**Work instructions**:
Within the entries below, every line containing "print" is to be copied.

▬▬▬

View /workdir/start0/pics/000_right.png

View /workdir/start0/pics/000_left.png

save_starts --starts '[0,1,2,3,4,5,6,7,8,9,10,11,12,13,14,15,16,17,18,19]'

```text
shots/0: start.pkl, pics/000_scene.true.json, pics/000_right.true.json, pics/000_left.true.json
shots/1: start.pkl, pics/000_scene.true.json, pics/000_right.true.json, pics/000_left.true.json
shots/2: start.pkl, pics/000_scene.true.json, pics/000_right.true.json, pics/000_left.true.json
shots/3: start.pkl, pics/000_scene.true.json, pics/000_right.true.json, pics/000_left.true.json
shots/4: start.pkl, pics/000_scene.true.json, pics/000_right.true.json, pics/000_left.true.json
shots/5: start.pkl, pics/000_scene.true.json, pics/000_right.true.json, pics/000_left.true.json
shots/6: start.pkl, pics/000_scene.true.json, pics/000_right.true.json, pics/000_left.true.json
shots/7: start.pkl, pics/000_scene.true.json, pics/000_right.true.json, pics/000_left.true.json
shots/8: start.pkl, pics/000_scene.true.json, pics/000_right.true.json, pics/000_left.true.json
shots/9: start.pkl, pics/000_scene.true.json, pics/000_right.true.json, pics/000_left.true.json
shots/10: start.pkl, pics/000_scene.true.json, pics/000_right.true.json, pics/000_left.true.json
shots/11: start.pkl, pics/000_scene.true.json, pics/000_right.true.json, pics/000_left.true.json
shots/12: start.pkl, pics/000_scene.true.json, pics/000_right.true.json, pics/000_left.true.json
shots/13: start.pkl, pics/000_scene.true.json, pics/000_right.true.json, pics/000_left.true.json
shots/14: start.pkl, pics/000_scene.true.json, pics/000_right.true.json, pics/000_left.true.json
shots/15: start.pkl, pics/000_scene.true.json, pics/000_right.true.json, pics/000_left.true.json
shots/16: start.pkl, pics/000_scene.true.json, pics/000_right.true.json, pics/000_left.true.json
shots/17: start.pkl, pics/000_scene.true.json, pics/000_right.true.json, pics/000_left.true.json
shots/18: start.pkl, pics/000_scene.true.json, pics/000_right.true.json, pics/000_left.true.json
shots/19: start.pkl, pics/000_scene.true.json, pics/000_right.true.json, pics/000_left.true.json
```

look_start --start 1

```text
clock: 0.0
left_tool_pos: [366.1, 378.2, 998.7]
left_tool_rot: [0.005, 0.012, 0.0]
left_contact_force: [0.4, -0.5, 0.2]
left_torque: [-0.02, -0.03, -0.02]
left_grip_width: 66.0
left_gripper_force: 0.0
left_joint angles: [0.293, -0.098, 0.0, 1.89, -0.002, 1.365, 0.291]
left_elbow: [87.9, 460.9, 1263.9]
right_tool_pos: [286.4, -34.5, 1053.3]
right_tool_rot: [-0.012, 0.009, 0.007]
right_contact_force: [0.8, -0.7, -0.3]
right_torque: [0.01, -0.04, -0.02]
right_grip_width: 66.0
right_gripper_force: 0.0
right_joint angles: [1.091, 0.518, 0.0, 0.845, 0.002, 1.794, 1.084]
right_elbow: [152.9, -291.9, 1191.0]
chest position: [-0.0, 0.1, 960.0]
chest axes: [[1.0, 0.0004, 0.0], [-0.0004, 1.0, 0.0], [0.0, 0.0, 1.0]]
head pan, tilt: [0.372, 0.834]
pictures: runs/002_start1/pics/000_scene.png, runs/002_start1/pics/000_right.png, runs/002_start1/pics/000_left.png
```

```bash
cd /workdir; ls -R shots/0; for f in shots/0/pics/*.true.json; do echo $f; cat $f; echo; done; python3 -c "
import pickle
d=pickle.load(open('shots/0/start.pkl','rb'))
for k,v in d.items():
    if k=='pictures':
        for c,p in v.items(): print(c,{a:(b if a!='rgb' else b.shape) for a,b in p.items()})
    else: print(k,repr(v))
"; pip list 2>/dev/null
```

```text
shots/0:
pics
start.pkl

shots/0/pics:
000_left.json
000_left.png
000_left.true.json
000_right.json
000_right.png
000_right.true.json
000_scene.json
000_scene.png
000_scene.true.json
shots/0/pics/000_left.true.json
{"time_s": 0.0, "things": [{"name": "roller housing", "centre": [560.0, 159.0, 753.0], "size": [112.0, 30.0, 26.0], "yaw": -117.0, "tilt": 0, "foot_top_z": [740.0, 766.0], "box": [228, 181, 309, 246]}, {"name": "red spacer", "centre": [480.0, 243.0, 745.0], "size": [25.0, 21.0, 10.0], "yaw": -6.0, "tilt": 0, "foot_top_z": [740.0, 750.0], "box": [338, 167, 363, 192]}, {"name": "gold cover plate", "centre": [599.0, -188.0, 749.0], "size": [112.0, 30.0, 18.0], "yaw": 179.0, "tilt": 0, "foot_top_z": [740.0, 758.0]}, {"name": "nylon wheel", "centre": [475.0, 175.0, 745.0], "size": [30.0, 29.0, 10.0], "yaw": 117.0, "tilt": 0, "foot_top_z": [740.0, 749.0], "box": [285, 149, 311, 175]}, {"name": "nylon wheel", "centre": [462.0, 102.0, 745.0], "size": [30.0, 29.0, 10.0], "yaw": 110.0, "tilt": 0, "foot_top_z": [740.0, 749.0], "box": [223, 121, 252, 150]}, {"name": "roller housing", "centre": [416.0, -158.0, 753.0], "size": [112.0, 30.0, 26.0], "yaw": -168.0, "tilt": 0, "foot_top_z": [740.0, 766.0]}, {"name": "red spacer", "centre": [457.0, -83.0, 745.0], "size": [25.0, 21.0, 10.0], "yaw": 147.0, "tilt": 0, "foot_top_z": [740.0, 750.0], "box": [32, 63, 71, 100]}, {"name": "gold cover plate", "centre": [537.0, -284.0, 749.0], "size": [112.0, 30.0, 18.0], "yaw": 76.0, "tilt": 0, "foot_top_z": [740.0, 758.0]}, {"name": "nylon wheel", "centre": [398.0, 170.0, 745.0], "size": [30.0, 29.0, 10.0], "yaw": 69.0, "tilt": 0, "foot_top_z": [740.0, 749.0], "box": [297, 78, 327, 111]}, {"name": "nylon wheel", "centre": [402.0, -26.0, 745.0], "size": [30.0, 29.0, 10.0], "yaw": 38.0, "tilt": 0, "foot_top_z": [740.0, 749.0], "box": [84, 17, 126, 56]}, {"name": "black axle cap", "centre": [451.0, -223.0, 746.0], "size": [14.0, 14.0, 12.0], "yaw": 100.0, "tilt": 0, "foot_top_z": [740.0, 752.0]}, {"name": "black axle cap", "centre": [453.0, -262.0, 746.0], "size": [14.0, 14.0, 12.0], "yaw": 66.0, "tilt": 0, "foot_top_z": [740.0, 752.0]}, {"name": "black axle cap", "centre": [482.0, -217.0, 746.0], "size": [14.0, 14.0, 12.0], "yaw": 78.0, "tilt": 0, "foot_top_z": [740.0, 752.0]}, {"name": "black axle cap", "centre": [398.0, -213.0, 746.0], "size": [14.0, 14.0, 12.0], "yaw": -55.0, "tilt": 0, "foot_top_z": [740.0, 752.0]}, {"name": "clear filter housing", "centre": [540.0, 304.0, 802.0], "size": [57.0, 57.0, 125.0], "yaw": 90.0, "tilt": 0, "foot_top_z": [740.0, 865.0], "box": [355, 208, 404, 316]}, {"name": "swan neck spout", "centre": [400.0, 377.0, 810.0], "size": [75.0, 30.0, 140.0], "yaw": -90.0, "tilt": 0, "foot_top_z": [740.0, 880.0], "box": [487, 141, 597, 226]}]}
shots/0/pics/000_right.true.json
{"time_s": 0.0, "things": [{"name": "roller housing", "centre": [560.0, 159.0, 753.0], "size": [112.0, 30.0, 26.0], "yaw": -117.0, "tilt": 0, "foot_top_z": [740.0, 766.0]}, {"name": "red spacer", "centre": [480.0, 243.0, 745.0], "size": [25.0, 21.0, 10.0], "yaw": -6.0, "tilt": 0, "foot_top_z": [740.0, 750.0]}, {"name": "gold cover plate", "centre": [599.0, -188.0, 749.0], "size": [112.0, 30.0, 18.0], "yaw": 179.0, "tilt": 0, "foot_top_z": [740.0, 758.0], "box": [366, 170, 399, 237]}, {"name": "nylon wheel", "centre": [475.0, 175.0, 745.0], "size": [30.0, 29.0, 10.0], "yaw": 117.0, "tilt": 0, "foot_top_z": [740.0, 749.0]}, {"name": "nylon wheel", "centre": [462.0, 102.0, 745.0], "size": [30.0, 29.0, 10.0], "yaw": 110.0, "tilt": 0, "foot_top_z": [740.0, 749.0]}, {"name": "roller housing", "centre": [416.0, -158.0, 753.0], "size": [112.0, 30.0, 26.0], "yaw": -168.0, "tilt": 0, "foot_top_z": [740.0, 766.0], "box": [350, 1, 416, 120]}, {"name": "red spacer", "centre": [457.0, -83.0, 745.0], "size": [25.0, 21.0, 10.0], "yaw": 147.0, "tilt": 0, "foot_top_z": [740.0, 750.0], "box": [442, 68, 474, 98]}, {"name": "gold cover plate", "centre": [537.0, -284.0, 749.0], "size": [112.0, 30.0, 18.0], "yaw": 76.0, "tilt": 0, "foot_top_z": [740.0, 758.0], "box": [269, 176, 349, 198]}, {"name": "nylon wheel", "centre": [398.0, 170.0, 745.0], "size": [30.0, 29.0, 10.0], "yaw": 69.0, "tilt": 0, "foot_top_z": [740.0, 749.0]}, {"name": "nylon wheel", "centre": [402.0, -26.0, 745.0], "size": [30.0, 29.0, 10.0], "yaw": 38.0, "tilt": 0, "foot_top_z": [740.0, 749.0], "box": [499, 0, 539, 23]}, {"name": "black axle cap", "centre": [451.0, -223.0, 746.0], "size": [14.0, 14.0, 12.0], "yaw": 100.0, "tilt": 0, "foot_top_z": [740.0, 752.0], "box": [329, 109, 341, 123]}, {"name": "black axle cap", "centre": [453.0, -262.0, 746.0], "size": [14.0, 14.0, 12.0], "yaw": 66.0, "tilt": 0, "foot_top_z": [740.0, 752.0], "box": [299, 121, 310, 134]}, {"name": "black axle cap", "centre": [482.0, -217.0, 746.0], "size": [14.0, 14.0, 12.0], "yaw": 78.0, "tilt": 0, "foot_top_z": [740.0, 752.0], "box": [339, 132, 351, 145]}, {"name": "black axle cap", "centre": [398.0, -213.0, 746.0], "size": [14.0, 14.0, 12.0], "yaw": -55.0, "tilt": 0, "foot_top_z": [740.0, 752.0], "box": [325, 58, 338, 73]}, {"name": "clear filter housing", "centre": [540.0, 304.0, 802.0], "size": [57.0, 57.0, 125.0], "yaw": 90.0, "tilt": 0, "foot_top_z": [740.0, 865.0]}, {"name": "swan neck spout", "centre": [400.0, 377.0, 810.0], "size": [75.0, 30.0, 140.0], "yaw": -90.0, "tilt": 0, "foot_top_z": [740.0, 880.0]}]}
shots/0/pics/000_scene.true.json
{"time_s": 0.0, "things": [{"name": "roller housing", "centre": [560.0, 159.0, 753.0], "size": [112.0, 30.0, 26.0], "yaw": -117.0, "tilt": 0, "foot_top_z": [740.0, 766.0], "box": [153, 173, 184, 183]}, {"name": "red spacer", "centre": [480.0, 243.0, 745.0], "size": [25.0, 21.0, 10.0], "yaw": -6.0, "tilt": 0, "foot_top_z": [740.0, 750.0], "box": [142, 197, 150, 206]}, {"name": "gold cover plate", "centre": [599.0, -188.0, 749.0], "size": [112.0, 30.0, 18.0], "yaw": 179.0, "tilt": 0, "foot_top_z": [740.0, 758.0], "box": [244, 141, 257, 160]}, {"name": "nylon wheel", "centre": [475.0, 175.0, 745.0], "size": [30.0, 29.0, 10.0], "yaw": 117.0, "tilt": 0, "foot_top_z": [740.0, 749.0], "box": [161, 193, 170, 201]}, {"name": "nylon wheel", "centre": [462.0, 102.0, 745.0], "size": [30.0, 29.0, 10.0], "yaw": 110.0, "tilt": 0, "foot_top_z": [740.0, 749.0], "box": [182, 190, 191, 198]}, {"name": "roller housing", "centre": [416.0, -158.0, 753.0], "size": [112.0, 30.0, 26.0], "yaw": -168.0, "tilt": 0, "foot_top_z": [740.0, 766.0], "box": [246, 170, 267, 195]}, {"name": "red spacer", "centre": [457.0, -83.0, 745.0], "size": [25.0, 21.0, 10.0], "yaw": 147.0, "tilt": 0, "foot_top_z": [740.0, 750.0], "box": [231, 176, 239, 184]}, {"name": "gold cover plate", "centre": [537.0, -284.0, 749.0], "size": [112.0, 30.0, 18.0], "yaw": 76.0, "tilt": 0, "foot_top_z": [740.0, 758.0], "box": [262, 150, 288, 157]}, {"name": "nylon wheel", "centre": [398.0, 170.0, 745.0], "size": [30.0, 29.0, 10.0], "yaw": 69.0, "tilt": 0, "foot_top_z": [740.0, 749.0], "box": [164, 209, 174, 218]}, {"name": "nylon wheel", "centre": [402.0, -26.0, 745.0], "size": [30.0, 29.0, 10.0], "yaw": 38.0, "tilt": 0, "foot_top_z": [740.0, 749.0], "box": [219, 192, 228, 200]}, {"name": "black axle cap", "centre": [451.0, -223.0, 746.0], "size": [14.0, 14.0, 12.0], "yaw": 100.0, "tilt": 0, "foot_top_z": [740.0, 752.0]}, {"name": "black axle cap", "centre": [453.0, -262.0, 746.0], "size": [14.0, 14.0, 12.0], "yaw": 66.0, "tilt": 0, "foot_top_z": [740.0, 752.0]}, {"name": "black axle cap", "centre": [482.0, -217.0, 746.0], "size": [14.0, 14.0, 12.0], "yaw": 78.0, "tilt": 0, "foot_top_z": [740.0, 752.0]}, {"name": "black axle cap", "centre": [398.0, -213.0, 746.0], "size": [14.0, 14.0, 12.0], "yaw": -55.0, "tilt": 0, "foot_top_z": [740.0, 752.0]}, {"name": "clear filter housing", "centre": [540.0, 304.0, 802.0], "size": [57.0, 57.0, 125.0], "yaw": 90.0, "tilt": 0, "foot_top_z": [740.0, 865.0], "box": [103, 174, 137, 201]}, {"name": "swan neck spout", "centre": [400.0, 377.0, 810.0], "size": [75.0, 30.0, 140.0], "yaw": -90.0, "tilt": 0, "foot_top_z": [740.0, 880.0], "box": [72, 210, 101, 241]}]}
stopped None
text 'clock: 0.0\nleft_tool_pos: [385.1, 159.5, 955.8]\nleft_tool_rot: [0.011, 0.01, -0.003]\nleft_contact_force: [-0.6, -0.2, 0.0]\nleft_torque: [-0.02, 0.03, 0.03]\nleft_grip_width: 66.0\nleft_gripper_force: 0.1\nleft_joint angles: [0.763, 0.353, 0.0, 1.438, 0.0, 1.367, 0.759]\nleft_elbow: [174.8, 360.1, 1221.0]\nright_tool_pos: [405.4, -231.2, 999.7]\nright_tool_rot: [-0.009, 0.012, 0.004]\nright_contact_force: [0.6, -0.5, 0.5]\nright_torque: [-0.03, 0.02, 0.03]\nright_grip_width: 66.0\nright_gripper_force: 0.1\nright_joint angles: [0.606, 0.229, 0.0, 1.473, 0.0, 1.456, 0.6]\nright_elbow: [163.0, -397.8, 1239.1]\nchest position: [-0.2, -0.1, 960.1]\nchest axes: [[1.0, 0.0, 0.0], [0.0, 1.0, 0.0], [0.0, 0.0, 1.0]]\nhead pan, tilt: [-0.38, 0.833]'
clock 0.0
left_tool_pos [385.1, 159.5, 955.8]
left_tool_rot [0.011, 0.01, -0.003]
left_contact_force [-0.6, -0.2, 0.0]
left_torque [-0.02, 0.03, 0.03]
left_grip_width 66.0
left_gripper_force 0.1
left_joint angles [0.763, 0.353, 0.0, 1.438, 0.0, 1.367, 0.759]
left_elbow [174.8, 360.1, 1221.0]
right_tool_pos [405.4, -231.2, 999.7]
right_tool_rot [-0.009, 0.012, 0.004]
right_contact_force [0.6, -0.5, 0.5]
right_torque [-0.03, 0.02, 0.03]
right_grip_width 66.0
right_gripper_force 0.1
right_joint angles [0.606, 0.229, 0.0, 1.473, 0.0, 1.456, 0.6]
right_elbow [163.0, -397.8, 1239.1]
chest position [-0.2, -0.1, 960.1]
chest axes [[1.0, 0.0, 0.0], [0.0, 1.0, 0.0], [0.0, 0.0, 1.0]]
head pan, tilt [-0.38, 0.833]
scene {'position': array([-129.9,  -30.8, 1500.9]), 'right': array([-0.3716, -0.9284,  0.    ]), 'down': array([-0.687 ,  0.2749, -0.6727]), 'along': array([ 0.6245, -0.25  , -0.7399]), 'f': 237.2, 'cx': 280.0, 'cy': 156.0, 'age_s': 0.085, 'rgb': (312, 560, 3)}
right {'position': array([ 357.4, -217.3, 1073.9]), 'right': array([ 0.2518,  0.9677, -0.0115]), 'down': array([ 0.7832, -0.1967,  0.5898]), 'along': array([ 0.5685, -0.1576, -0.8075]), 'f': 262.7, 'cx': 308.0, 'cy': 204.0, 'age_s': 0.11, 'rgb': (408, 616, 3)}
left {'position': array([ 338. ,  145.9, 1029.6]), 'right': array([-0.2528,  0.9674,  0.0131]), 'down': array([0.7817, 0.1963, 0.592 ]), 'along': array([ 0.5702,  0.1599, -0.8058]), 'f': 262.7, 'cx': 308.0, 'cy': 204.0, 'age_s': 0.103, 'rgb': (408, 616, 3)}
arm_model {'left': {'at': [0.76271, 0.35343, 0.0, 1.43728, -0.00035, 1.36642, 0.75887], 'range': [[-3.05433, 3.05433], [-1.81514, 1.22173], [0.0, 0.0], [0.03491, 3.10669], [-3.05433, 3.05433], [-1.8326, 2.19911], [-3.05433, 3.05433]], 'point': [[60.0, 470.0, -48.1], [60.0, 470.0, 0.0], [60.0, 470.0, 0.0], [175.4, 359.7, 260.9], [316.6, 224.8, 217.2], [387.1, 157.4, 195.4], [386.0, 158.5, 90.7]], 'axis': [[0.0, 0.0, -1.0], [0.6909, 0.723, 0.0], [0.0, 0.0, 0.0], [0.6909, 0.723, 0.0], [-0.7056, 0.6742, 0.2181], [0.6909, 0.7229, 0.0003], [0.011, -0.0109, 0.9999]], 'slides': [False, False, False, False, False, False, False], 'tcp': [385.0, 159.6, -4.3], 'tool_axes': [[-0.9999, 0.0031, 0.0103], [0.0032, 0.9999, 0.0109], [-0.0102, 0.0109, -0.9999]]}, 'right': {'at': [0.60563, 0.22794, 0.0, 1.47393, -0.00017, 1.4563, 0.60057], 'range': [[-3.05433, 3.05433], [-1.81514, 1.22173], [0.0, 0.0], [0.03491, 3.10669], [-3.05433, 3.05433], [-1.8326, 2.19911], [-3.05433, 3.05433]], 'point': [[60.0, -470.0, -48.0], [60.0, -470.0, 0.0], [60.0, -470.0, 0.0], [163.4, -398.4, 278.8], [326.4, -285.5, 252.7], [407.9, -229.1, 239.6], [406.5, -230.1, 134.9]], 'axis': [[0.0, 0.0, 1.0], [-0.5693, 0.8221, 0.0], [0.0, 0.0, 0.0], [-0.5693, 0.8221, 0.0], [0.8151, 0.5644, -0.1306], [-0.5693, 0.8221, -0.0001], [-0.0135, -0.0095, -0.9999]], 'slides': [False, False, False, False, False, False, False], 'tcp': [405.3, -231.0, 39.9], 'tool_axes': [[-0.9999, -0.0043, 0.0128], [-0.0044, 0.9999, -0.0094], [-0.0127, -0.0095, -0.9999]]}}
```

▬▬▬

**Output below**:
        for c,p in v.items(): print(c,{a:(b if a!='rgb' else b.shape) for a,b in p.items()})
    else: print(k,repr(v))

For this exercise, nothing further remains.